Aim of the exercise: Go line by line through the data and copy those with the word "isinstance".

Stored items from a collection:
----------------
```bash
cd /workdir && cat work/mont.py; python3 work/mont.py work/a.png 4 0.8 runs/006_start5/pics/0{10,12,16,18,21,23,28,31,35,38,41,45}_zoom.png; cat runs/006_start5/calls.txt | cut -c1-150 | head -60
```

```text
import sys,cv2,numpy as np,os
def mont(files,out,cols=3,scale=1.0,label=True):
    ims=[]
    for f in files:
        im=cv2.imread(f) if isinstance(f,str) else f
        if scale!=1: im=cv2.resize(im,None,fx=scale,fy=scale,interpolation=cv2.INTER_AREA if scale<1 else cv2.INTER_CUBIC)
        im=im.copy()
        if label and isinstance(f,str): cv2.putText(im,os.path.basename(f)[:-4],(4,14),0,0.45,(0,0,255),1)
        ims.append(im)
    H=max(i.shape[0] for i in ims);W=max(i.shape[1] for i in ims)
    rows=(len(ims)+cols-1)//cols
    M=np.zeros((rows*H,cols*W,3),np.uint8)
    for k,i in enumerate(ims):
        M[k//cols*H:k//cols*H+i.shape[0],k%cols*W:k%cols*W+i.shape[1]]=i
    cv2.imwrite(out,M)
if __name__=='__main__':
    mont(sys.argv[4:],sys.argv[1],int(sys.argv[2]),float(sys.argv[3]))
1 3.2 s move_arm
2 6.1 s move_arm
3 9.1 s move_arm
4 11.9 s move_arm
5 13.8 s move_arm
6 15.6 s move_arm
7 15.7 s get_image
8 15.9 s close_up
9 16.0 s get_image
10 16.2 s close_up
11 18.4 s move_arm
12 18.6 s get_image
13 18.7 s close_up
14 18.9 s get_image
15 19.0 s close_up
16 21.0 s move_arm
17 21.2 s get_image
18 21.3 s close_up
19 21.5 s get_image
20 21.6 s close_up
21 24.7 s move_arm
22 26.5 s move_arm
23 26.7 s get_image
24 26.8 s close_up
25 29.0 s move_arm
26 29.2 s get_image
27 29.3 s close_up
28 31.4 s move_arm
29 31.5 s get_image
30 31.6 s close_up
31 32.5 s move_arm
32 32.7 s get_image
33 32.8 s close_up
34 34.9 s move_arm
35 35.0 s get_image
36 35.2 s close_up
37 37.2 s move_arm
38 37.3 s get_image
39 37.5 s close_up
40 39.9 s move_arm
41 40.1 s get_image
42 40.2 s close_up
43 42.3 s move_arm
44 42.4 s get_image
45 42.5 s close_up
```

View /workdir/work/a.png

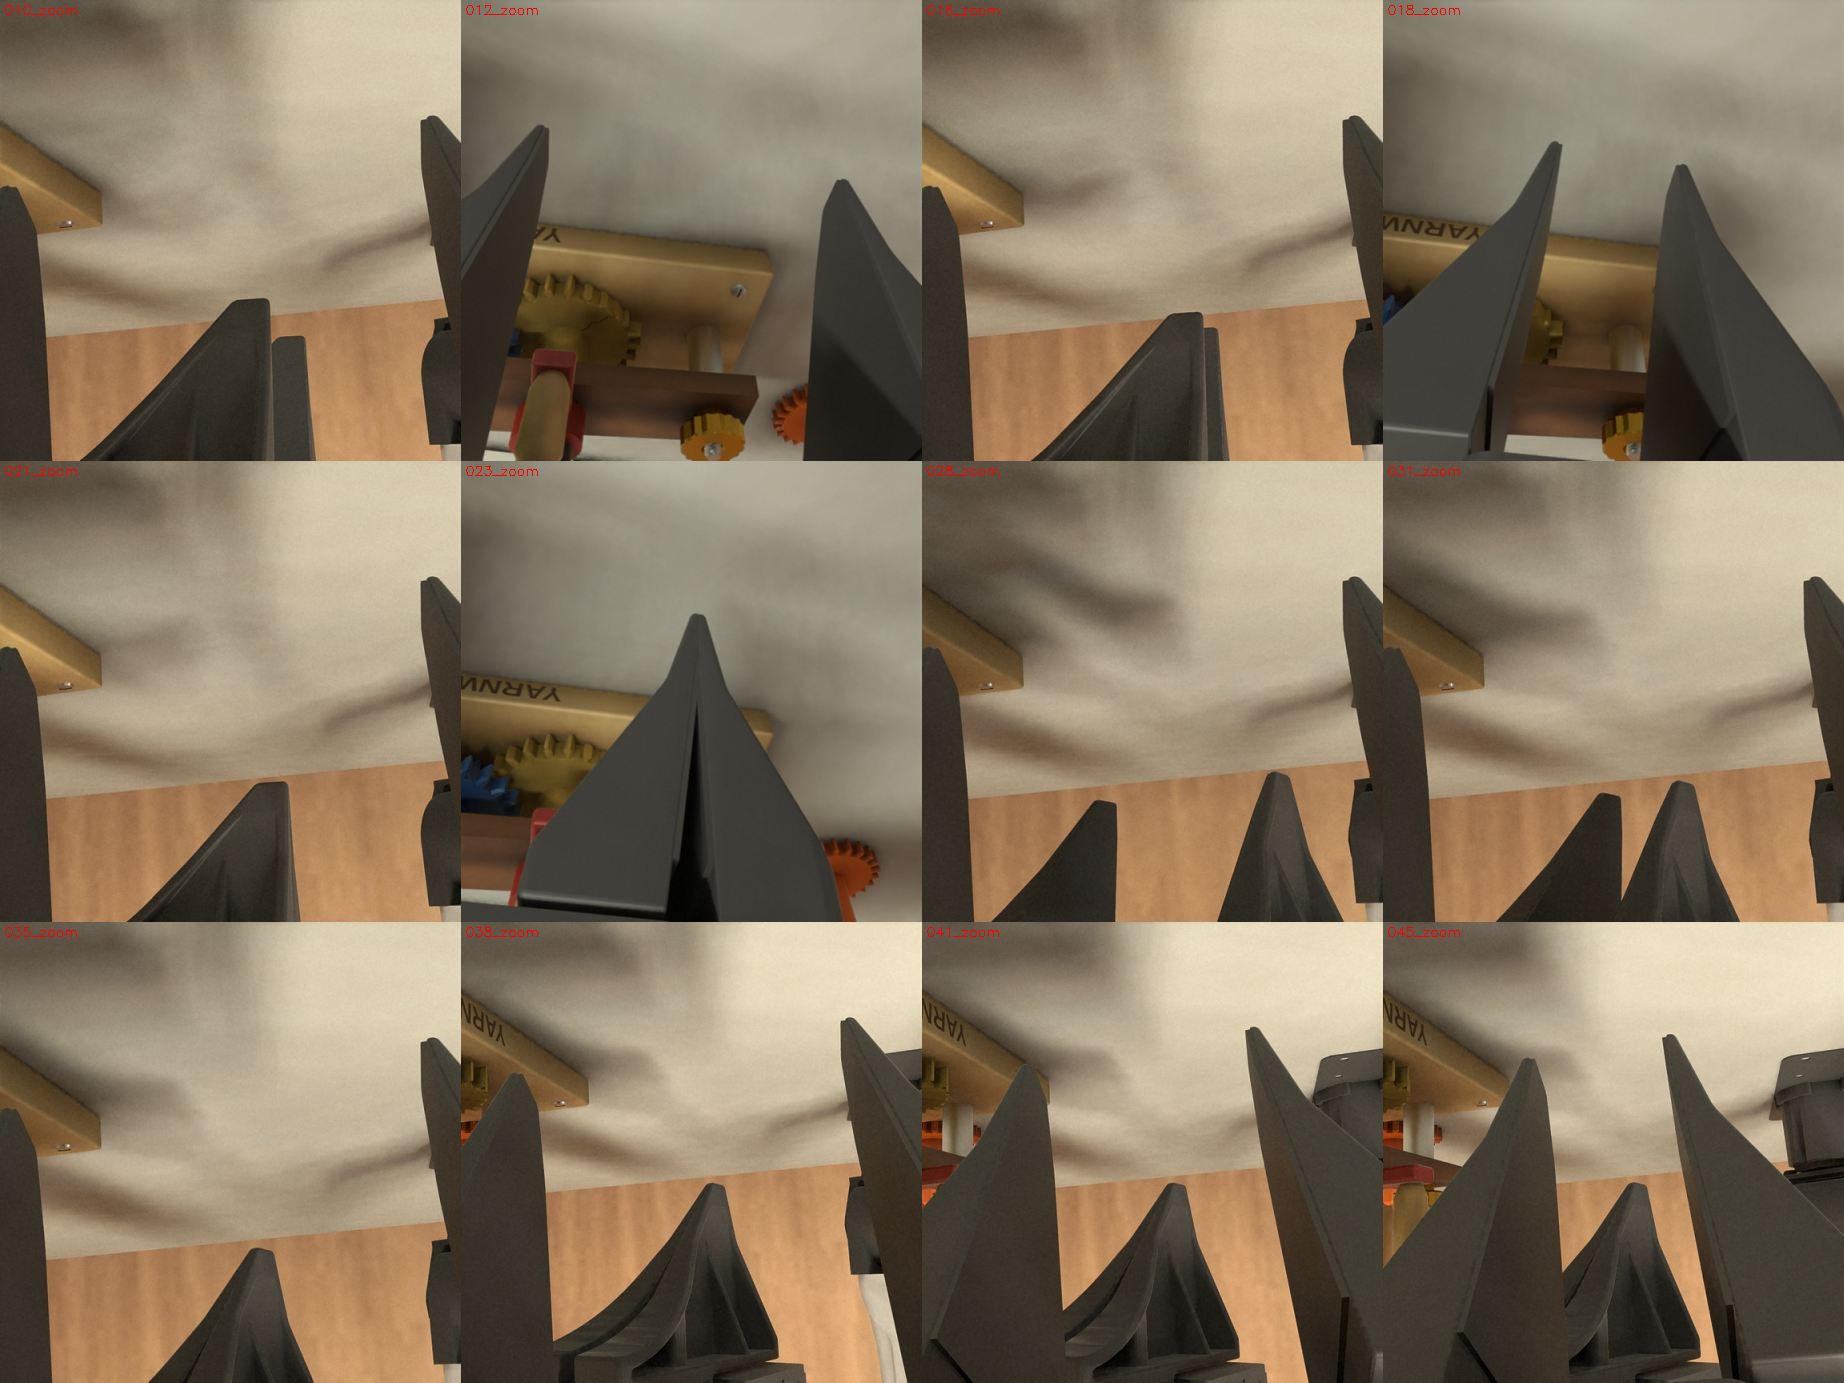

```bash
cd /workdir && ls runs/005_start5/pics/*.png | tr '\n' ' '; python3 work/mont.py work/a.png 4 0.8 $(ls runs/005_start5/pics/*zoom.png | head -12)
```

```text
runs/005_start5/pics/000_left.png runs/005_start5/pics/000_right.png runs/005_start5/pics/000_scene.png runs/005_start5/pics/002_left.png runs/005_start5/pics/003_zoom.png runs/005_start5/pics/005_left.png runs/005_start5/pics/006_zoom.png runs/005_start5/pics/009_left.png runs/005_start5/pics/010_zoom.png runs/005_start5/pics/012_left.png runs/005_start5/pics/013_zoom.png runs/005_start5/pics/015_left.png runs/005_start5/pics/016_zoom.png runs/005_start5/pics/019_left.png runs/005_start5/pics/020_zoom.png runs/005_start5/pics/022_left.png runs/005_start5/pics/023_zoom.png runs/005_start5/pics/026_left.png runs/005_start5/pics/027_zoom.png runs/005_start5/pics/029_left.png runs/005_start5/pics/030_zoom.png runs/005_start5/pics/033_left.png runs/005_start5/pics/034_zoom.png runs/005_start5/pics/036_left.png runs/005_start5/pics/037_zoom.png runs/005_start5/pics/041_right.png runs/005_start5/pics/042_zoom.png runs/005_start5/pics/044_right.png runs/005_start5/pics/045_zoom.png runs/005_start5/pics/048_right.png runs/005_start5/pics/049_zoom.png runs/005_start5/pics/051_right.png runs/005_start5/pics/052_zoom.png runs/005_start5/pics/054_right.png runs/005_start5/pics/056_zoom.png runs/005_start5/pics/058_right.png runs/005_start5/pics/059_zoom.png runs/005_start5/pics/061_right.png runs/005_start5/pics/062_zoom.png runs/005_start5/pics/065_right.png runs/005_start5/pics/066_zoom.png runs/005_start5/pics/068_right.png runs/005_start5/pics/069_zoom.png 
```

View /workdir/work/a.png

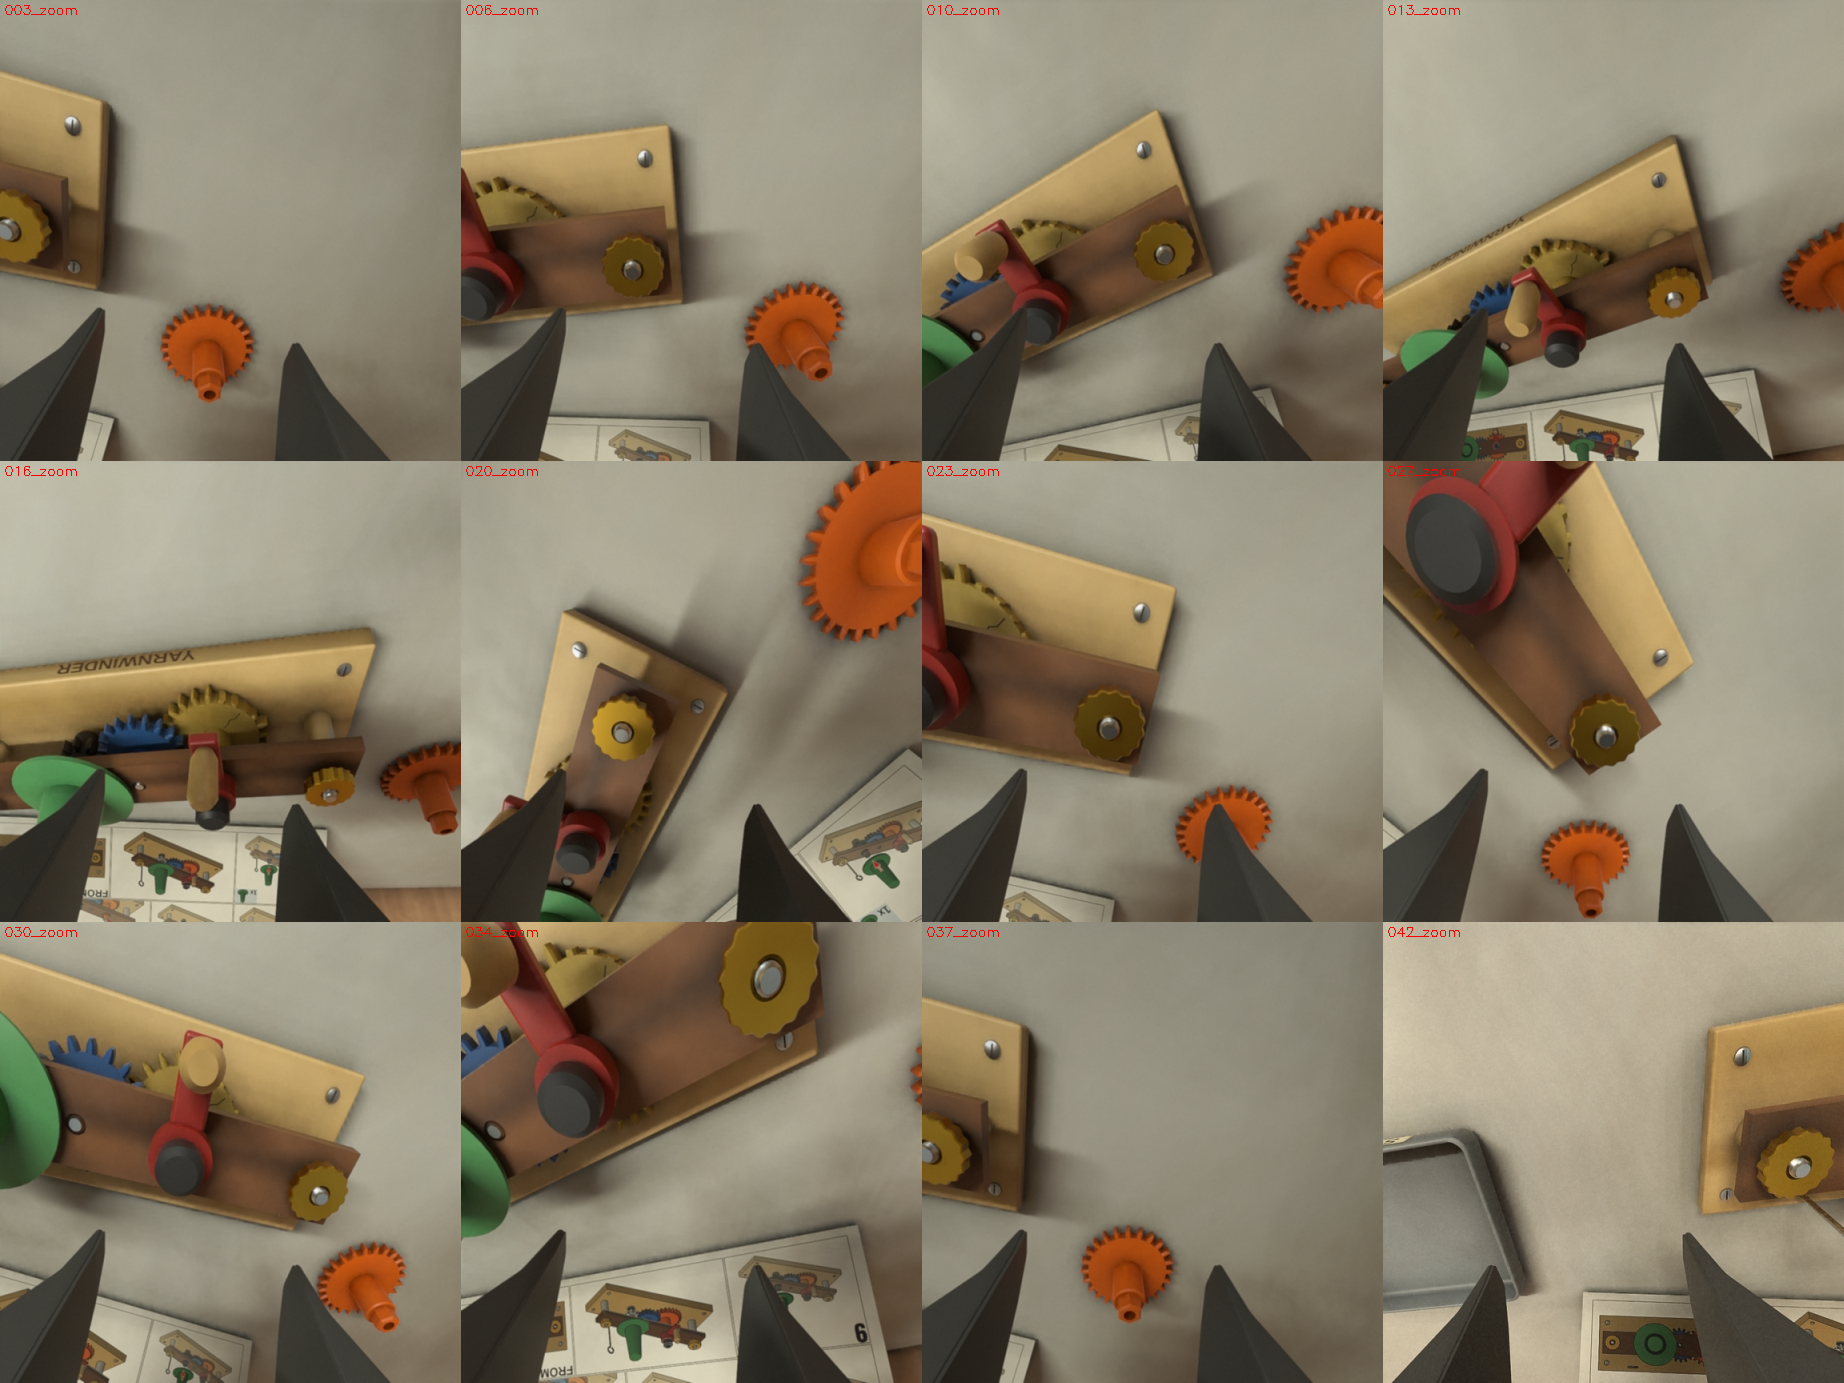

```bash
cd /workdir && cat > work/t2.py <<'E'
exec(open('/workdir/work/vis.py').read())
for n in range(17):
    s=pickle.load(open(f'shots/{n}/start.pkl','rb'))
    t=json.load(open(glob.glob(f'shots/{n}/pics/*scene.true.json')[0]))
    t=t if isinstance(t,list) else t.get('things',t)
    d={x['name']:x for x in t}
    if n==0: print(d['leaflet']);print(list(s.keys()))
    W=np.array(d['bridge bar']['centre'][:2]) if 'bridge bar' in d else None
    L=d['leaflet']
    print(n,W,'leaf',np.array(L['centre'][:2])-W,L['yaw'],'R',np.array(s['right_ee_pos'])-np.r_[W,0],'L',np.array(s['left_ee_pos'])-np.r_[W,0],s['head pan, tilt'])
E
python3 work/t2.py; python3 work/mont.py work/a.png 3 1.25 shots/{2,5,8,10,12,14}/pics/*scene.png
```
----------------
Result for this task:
        im=cv2.imread(f) if isinstance(f,str) else f
        if label and isinstance(f,str): cv2.putText(im,os.path.basename(f)[:-4],(4,14),0,0.45,(0,0,255),1)
    t=t if isinstance(t,list) else t.get('things',t)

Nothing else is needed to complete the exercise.